L’attualità di un confronto 83 anni dopo lo scontro alla Camera il 28 ottobre 1922

 

    

    

Troppo note sono le vicende della cosiddetta marcia su Roma del 28 ottobre 1922 per tornarvi sopra in modo dettagliato. Il re abdicò alla sua funzione di garante dello Statuto affidando la guida del governo al capo di squadre armate che, senza trovare opposizione da parte delle forze armate ufficiali, attendeva prudentemente l'esito della sua impresa da Milano, ben lontana da Roma dove i suoi "marciavano", ma molto vicina al rassicurante confine svizzero, qualora ci fosse stata una reazione da parte dell'esercito. Si formò il governo con alla testa Mussolini.

Alla Camera ci furono opposizioni, come testimoniano gli interventi, che riproduciamo, di Filippo Turati e di Giovanni Conti. Il leader socialista disse, come è documentato negli atti parlamentari: 

Turati "Mi ero scritto in questi appunti, che speravo di svolgere nella seduta di ieri, che la gravità tragica dell'ora consiglia a tutti, anche a noi, socialisti unitari, dichiarazioni assolutamente sobrie e soprattutto serene. La politica, come disse uno dei tanti defenestrati (poiché non era il caso per lui di un guiderdone) di queste ultime radiose giornate...". 

Mussolini, presidente del consiglio dei ministri, ministro degli interni e ad interim degli affari esteri "Certamente sono radiose!". 

Turati "Dirò dunque, di queste giornate più che mai radiose...". 
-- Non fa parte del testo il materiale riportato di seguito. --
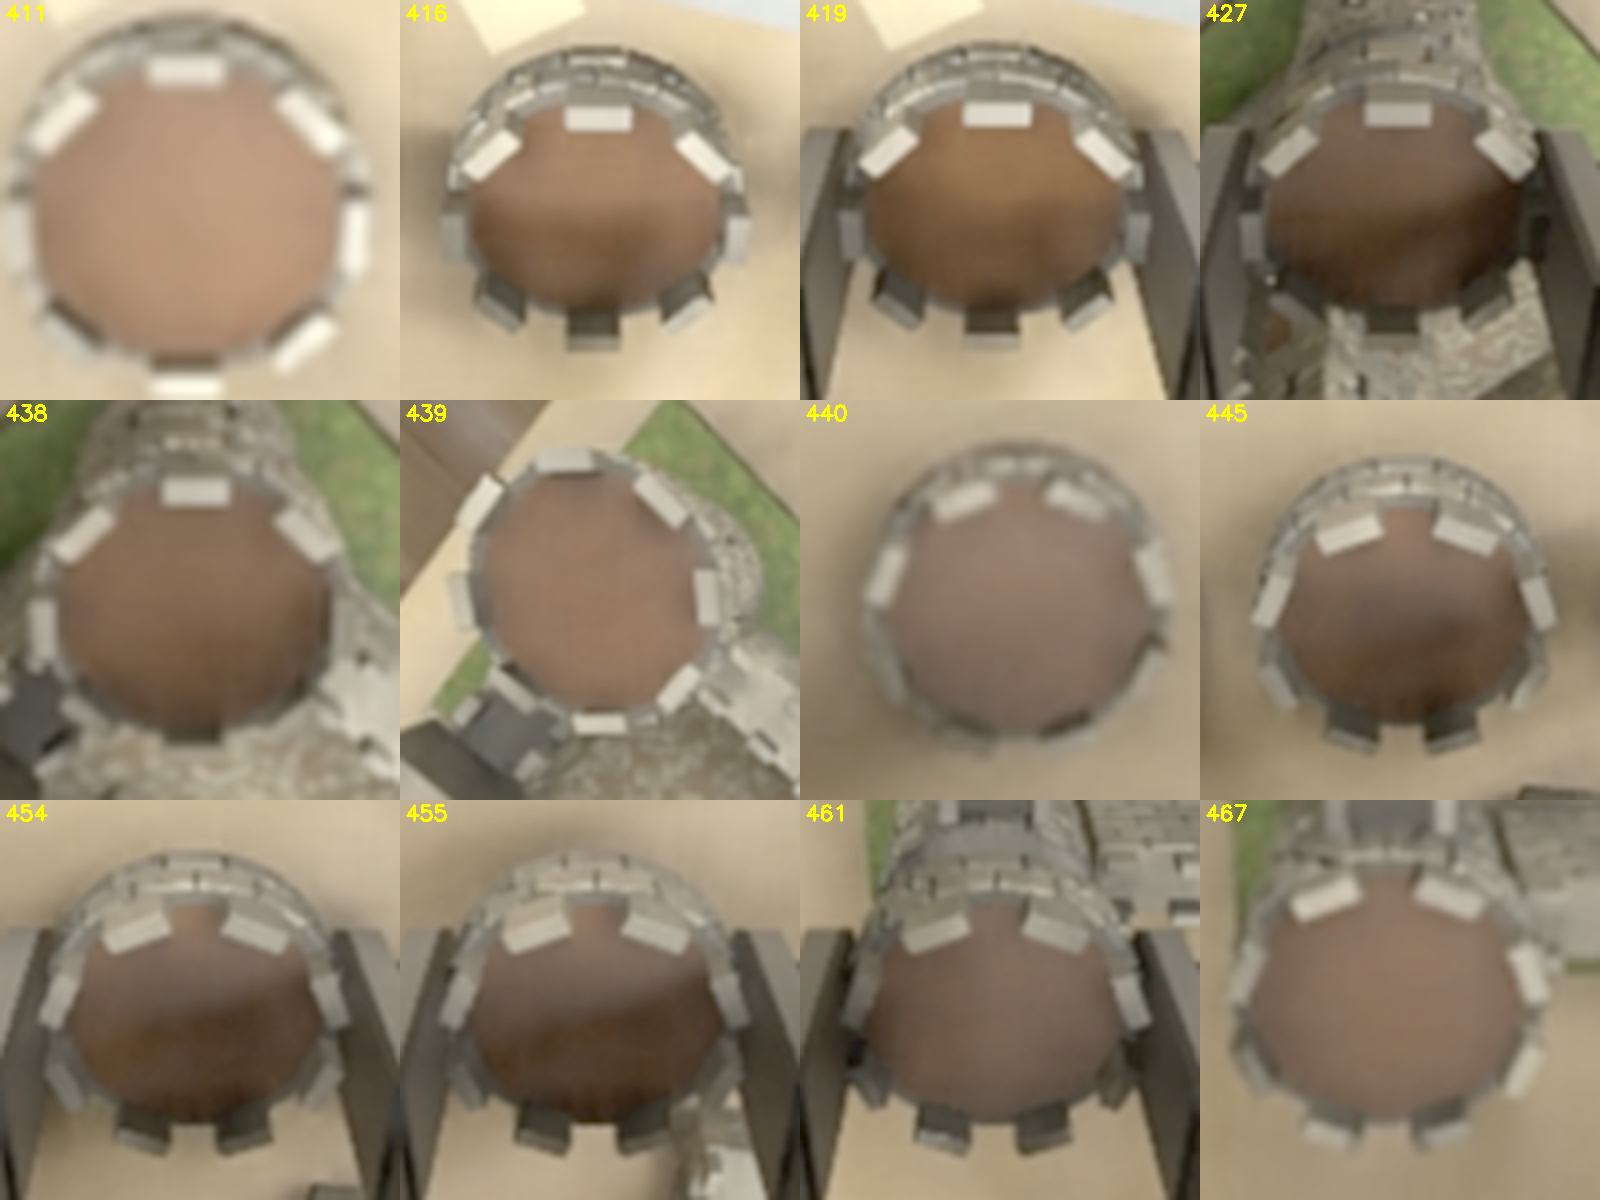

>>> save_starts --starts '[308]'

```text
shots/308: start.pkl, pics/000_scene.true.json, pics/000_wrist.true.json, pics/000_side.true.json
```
Mussolini "Lo saranno ancora di più! (Commenti. Rumori all'estrema destra). E poi verrà il bello!". 

Turati "... la politica non può e non deve essere una somma di sentimenti e di risentimenti. Anche se il cuore ci sanguini, anche se la ressa dei ricordi ci risospinga alla gola i più amari disgusti, noi dobbiamo saperli stoicamente rintuzzare. D'altronde non ne abbiamo bisogno! Questo a un dipresso io mi ero scritto su questa tessera. Non so, peraltro, se io debba conservare codesto esordio dopo la giornata parlamentare di ieri; nella quale, più che di un'ora tragica, si ebbe l'impressione di un'ora inverosimile, di un'ora tolta dalle fiabe, dalle leggende; quasi direi di un'ora gaia. Dopo, infatti, che il nuovo presidente del consiglio, con esempio ignoto fin qui agli annali di tutti i parlamenti civili - non conosco la storia dei parlamenti turchi o egizi - ci aveva, anzi vi aveva parlato, evidentemente tra la distrazione del nostro illustre presidente, naturale tutore della Camera - non dimesso né dimissionario, perché la nuova istoria esige in tutto cose nuove - dopo che, dicevo, il nuovo presidente del consiglio vi aveva parlato col frustino in mano, come nel circo un domatore di belve - oh! belve, d'altronde deh quanto narcotizzate! - e lo spettacolo delle groppe offerte allo scudiscio e del ringraziamento di plausi ad ogni nerbata, aveva risuscitato nel ricordo dei malinconiosi di quest'aula l'ultimo giambo dell'Ode in morte dei fratelli Cairoli, o l'invettiva del poeta maremmano al "popolo d'Italia", non al vostro di carta, onorevole Mussolini, che ancora stamane mi onora delle sue ingiurie, e tratta la Camera...".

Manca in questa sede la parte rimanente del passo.